Definition of SEND
A child or young person has SEN if they have a learning difficulty or disability which calls for special educational provision to be made for him or her. This provision will be is additional to or different from that normally available in a differentiated curriculum. A child of compulsory school age or a young person has a learning difficulty or disability if he or she:
a) has a significantly greater difficulty in learning than the majority of others of the same age, or
b) has a disability which prevents or hinders him or her from making use of facilities of a kind generally provided for others of the same age in mainstream schools or mainstream post-16 institutions.
c) A child under compulsory age has special educational needs if they fall within the definition at (a) or (b) above or would do so if special educational provision was not made for them (section 20 Children and Families Act 2014)
All staff will have regard for the SEND Code of Practice when carrying out their duties towards pupils with SEND and ensure that parents/carers are informed by the school that SEND provision is being made for their children.
There may be times in a pupil’s school career when they are identified as having a Special Educational Need. The pupils will be provided with intervention and/or support that ‘additional to or different from’ the normal differentiated curriculum. This may be ongoing basis or for a limited time. Many pupils with sensory and/or physical disabilities may require adaptations, made as reasonable adjustments under the Equality Act 2010.
Areas of Special Educational Need
Under the SEND Code of Practice 2014 pupils identified as having a Special Educational Need (SEN) will be considered within one or more of the following categories of need:
Cognition and Learning
Learning difficulties cover a wide range of needs, including moderate learning difficulties (MLD), severe learning difficulties (SLD), where children are likely to need support in all areas of the curriculum and associated difficulties with mobility and communication, through to profound and multiple learning difficulties (PMLD), where children are likely to have severe and complex learning difficulties as well as a physical disability or sensory impairment. Specific learning difficulties (SpLD), affect one or more specific aspects of learning. This encompasses a range of conditions such as dyslexia, dyscalculia and dyspraxia.

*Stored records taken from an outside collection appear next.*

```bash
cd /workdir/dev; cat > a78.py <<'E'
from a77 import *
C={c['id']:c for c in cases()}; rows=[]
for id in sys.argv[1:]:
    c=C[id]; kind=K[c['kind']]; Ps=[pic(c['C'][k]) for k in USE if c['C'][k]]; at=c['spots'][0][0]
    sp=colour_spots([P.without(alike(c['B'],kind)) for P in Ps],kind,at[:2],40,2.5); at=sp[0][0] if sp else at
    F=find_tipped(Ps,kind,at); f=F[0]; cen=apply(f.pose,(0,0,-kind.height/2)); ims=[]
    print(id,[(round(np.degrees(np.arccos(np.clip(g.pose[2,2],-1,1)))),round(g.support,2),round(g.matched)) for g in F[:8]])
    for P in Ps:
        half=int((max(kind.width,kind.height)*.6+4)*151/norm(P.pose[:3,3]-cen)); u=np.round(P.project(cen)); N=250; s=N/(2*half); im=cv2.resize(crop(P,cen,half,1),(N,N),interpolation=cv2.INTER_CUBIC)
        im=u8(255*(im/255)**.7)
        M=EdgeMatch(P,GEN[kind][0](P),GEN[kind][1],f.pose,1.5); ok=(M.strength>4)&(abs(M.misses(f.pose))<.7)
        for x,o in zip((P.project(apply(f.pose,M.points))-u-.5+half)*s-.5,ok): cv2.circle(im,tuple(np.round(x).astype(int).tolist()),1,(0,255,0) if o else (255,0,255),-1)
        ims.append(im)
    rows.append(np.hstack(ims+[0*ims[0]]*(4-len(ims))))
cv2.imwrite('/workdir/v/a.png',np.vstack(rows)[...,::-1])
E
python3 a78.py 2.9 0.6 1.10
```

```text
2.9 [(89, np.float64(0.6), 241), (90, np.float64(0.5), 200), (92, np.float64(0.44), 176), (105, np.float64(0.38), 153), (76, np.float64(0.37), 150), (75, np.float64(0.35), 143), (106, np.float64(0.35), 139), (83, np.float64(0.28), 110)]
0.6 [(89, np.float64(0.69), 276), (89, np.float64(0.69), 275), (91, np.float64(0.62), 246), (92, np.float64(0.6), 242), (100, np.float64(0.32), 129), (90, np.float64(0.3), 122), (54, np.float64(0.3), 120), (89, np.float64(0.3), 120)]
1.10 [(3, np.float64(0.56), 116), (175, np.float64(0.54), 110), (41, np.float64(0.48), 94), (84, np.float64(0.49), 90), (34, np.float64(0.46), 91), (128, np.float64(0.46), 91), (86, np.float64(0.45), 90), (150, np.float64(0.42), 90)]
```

Social, Emotional and Mental Health
Children and young people may experience a wide range of social and emotional difficulties which manifest themselves in many ways. These may include becoming withdrawn or isolated, as well as displaying challenging, disruptive or disturbing behaviour. Other children and young people may have disorders such as attention deficit disorder, attention deficit hyperactive disorder or attachment disorder.
Communication and Interaction
Children and young people with speech, language and communication needs (SLCN) have difficulty in communicating with others. This may be because they have difficulty saying what they want to, understanding what is being said to them or they do not understand or use social rules of communication. Children and young people with Autism Spectrum Disorder, including Asperger’s Syndrome and Autism, will likely have particular difficulties with social interaction.
Sensory and/or Physical
Some children and young people require special educational provision because they have a disability which prevents or hinders them from making use of the educational facilities generally provided. Many children and young people with vision impairment (VI), hearing impairment (HI) or a multi-sensory impairment (MSI) will require specialist support and/or equipment to access their learning. Some children and young people with a physical disability (PD) require additional ongoing support and equipment to access all the opportunities available to their peers.
English as an Additional Language
Pupils must not be regarded as having a learning difficulty solely because the language or form of language of their home is different from language in which they will be taught.